Another major flaw in the make-up of most workplace systems and teams is that sometimes people do not complete tasks on time. While Dragos says this can be overlooked on occasion, he warns that in most cases it is a recipe for disaster.
“It starts with really simple things but continues on to the big issues. People think that ‘I can be late for a meeting’ or ‘this doesn’t matter so much because it’s so small’. If I cannot trust you with a small thing how can I trust you with a big budget? If people keep all agreements then everybody is doing what they say, when they say.”
One of the most difficult things for human beings to do, Dragos has observed, is to come to a crystallised view of the purpose and state of their task. He says it is crucial people embrace reality without judgement.
“Telling the truth and embracing reality without any judgement is very difficult for most of us to do. Can we come together as a team and agree on what’s the reality? What’s the reality in our marriage, what’s the reality in our company?
“The problem is when you start defining a reality, the second unconscious step which usually stops us from doing that, is we judge the reality.
“If you lie about the problems then how can you solve them?”
The final step, he says, in conquering social context or environment is to address the need for certainty. This is done by an individual accepting total accountability for their actions.
“If you’re working alone, be a hundred per cent accountable for the result. There’s no blaming, no complaining. If there is a team, sit down and agree on who is accountable for what. It’s easy to blame governments, it’s easy to blame bosses, but it always comes down to you as an individual. Are you 100% accountable for your own life?
“There’s also a major difference between accountability and responsibility. You can know you’re responsible for something that failed and it doesn’t matter, but accountability takes you a step forward where you’re accountable for the final result. So you will not stop until you make it to the very end.”
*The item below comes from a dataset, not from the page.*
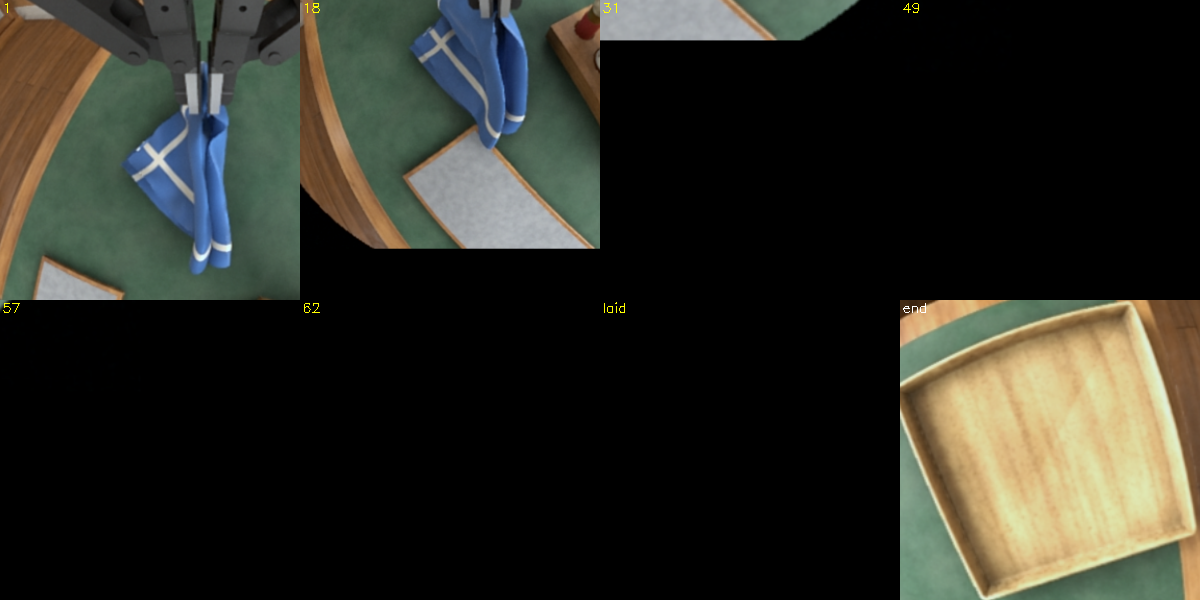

If one of these needs are not met the whole system can come crashing down. It is crucial that problems are addressed early on.
“The opposite of accountability is blaming and complaining. Obviously if you blame somebody they don’t feel appreciated, then if they don’t feel appreciated their agreements drop.”
Cultural differences
The more he explains it, the clearer it becomes how passionate he is about this system. He draws a quadrant with each human need taking up a square, enthusiastically adding: “In any relationship you can apply these four dimensions to see if it’s working or not.”
When I question him about how he tailors his message to different cultural sensitivities, he takes a hard-line stance. He says the four fundamental human needs transcend all cultures.
“All of us want to feel valued. It comes down again to being 100% accountable and not using the culture as an excuse to not make a change.”
“If something doesn’t work why stick with it? This is a story we tell ourselves: ‘we are from Asia and we have this sort of culture.’ That exact thing also applies in Europe,” he adds before diving into another example. This time of airline co-pilots from Europe, America and Asia, whose fear of informing the pilots of their decisions had led to terrible disasters.
“The idea of cultures shouldn’t be used as an excuse for failure. If you address the human needs, then the social context will change and drive success.”
As our conversation comes to a close, it is clear that despite his undoubted jet lag he could go on speaking for several more hours. Fittingly he concludes by offering one final piece of wisdom that most certainly transcends cultures.
“One of my mentors used to say: ‘The main thing is to keep the main thing the main thing. And if you don’t know what the main thing is, make it the main thing to find out what the main thing is. Because the main thing is the driver of all your decisions.”